Dear readers, as we begin the year 2022, I have a surprise for you. Those who subscribe and regularly read my musings know that my writings are primarily an online devotional with an occasional poem or other genre containing a spiritual focus. That’s due to my passion. I’m passionate about my God, Jehovah the one who has forgiven me, rescued me, and healed me.
However, today’s writing does not have the usual spiritual theme or application to it. I’m blessed to live in a community that has a network of writers and writer groups. For a few years, our library has been publishing an annual anthology by authors from the area. The story I share today was selected for the 2021 publication. This is the second anthology I’ve been published in. My intentions are not to change from my devotional writing but rather share something with you that’s only available in book form in my hometown. This piece is a memoir writing—a humorous snippet of my life. Due to the nature of this writing, my post today is a bit longer than usual. Grab yourself a cup of coffee, tea, or whatever, and enjoy the read.

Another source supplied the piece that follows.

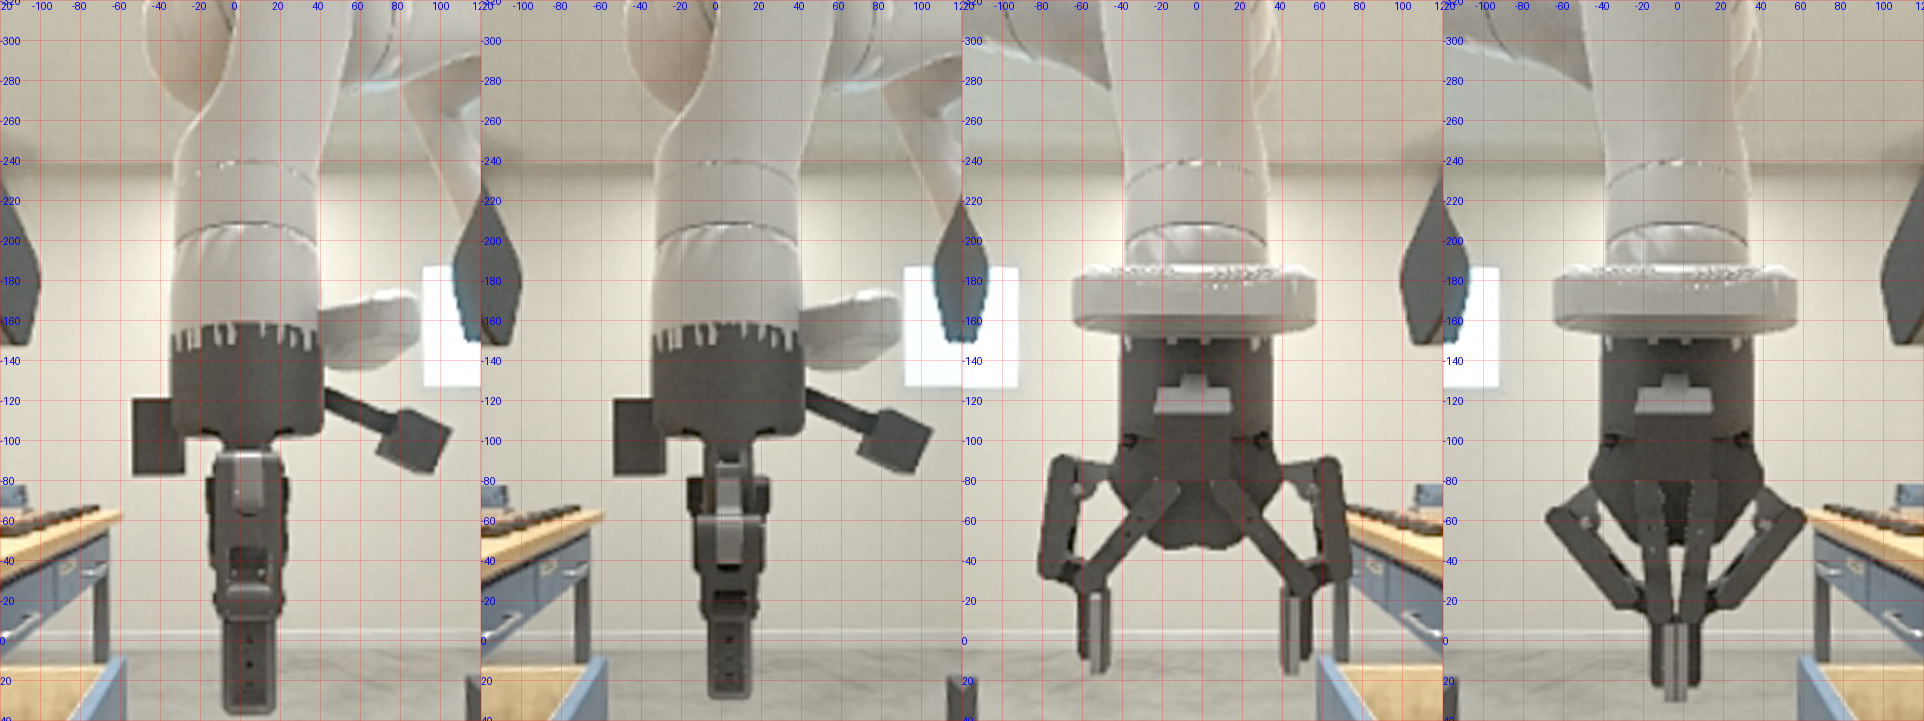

“Dad said I could get any pet I want at the pet store, right? Can I. . .” As my daughter talks to me, I am instantaneously transported back to that dreadful moment. In real-time, it happened about as quick as I can snap my fingers. But in my mind plays out at the speed of my dad’s old slide projector. One slide drops, everyone laughs, comments, and remembers the forever frozen moment—click next slide. The mental slide show now playing is no laughing matter or memory I want to be projected larger than life on my mind’s eye. Yet here it is. I can’t turn it off.
# # #
My days were structured; they have to be for a young stay-at-home mother operating a state-registered, in-home daycare. A routine day included parents dropping kids off, greetings, exchanging vital info for the day, getting all kids washed and seated. Then serving breakfast, morning devotions, getting school children out the door, starting a play session with the younger children, letting the dog out, clearing the table, and putting the dishes in the sink.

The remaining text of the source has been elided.